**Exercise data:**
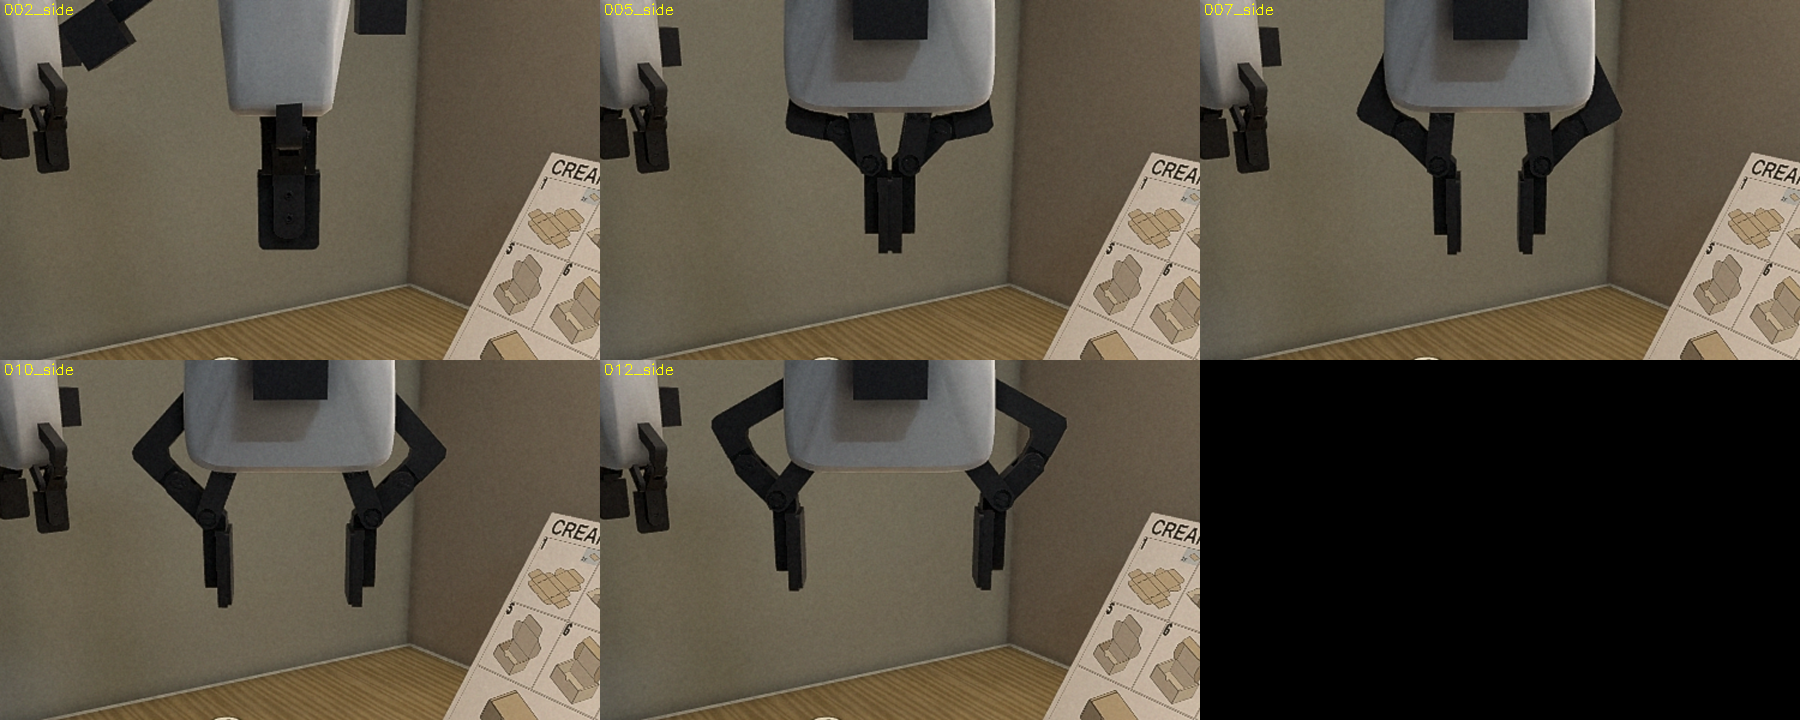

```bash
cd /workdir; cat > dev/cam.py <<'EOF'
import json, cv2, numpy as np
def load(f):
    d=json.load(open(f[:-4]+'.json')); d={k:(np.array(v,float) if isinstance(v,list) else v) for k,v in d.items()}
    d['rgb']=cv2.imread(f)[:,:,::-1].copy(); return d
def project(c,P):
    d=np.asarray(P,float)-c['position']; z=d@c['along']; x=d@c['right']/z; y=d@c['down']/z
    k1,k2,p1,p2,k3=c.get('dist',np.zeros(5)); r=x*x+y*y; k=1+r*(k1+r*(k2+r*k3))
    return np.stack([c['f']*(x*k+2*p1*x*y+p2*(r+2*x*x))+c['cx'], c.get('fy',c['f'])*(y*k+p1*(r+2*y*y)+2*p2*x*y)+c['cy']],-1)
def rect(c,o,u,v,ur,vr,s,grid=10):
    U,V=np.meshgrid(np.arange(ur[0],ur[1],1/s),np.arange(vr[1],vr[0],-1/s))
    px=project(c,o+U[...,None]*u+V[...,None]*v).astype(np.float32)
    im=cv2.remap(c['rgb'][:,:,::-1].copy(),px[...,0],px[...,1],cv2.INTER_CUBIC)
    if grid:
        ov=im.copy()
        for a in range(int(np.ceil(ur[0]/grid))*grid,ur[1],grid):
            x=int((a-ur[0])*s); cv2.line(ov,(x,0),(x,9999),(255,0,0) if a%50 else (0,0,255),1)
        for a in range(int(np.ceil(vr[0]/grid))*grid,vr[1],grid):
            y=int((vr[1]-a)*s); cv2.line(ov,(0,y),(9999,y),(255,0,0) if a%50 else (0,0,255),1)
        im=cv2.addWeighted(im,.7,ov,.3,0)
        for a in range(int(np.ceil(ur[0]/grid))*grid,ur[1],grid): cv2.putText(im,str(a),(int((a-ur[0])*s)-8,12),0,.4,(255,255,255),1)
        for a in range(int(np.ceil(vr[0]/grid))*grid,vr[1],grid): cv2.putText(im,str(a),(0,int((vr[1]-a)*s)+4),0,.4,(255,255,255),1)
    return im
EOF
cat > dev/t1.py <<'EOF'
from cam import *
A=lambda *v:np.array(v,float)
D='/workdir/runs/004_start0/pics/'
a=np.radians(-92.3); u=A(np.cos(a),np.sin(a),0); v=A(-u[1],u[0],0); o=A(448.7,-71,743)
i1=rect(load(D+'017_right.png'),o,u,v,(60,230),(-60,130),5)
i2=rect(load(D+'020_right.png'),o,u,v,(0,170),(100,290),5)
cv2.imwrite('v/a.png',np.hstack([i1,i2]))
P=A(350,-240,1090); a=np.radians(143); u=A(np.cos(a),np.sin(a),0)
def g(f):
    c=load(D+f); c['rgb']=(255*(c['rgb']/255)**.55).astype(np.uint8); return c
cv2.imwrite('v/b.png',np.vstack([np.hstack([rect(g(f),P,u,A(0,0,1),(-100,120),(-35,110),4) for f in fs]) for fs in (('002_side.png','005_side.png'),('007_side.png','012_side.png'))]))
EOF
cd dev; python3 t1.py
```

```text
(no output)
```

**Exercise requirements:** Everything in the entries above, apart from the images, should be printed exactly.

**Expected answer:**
```bash
cd /workdir; cat > dev/cam.py <<'EOF'
import json, cv2, numpy as np
def load(f):
    d=json.load(open(f[:-4]+'.json')); d={k:(np.array(v,float) if isinstance(v,list) else v) for k,v in d.items()}
    d['rgb']=cv2.imread(f)[:,:,::-1].copy(); return d
def project(c,P):
    d=np.asarray(P,float)-c['position']; z=d@c['along']; x=d@c['right']/z; y=d@c['down']/z
    k1,k2,p1,p2,k3=c.get('dist',np.zeros(5)); r=x*x+y*y; k=1+r*(k1+r*(k2+r*k3))
    return np.stack([c['f']*(x*k+2*p1*x*y+p2*(r+2*x*x))+c['cx'], c.get('fy',c['f'])*(y*k+p1*(r+2*y*y)+2*p2*x*y)+c['cy']],-1)
def rect(c,o,u,v,ur,vr,s,grid=10):
    U,V=np.meshgrid(np.arange(ur[0],ur[1],1/s),np.arange(vr[1],vr[0],-1/s))
    px=project(c,o+U[...,None]*u+V[...,None]*v).astype(np.float32)
    im=cv2.remap(c['rgb'][:,:,::-1].copy(),px[...,0],px[...,1],cv2.INTER_CUBIC)
    if grid:
        ov=im.copy()
        for a in range(int(np.ceil(ur[0]/grid))*grid,ur[1],grid):
            x=int((a-ur[0])*s); cv2.line(ov,(x,0),(x,9999),(255,0,0) if a%50 else (0,0,255),1)
        for a in range(int(np.ceil(vr[0]/grid))*grid,vr[1],grid):
            y=int((vr[1]-a)*s); cv2.line(ov,(0,y),(9999,y),(255,0,0) if a%50 else (0,0,255),1)
        im=cv2.addWeighted(im,.7,ov,.3,0)
        for a in range(int(np.ceil(ur[0]/grid))*grid,ur[1],grid): cv2.putText(im,str(a),(int((a-ur[0])*s)-8,12),0,.4,(255,255,255),1)
        for a in range(int(np.ceil(vr[0]/grid))*grid,vr[1],grid): cv2.putText(im,str(a),(0,int((vr[1]-a)*s)+4),0,.4,(255,255,255),1)
    return im
EOF
cat > dev/t1.py <<'EOF'
from cam import *
A=lambda *v:np.array(v,float)
D='/workdir/runs/004_start0/pics/'
a=np.radians(-92.3); u=A(np.cos(a),np.sin(a),0); v=A(-u[1],u[0],0); o=A(448.7,-71,743)
i1=rect(load(D+'017_right.png'),o,u,v,(60,230),(-60,130),5)
i2=rect(load(D+'020_right.png'),o,u,v,(0,170),(100,290),5)
cv2.imwrite('v/a.png',np.hstack([i1,i2]))
P=A(350,-240,1090); a=np.radians(143); u=A(np.cos(a),np.sin(a),0)
def g(f):
    c=load(D+f); c['rgb']=(255*(c['rgb']/255)**.55).astype(np.uint8); return c
cv2.imwrite('v/b.png',np.vstack([np.hstack([rect(g(f),P,u,A(0,0,1),(-100,120),(-35,110),4) for f in fs]) for fs in (('002_side.png','005_side.png'),('007_side.png','012_side.png'))]))
EOF
cd dev; python3 t1.py
```

```text
(no output)
```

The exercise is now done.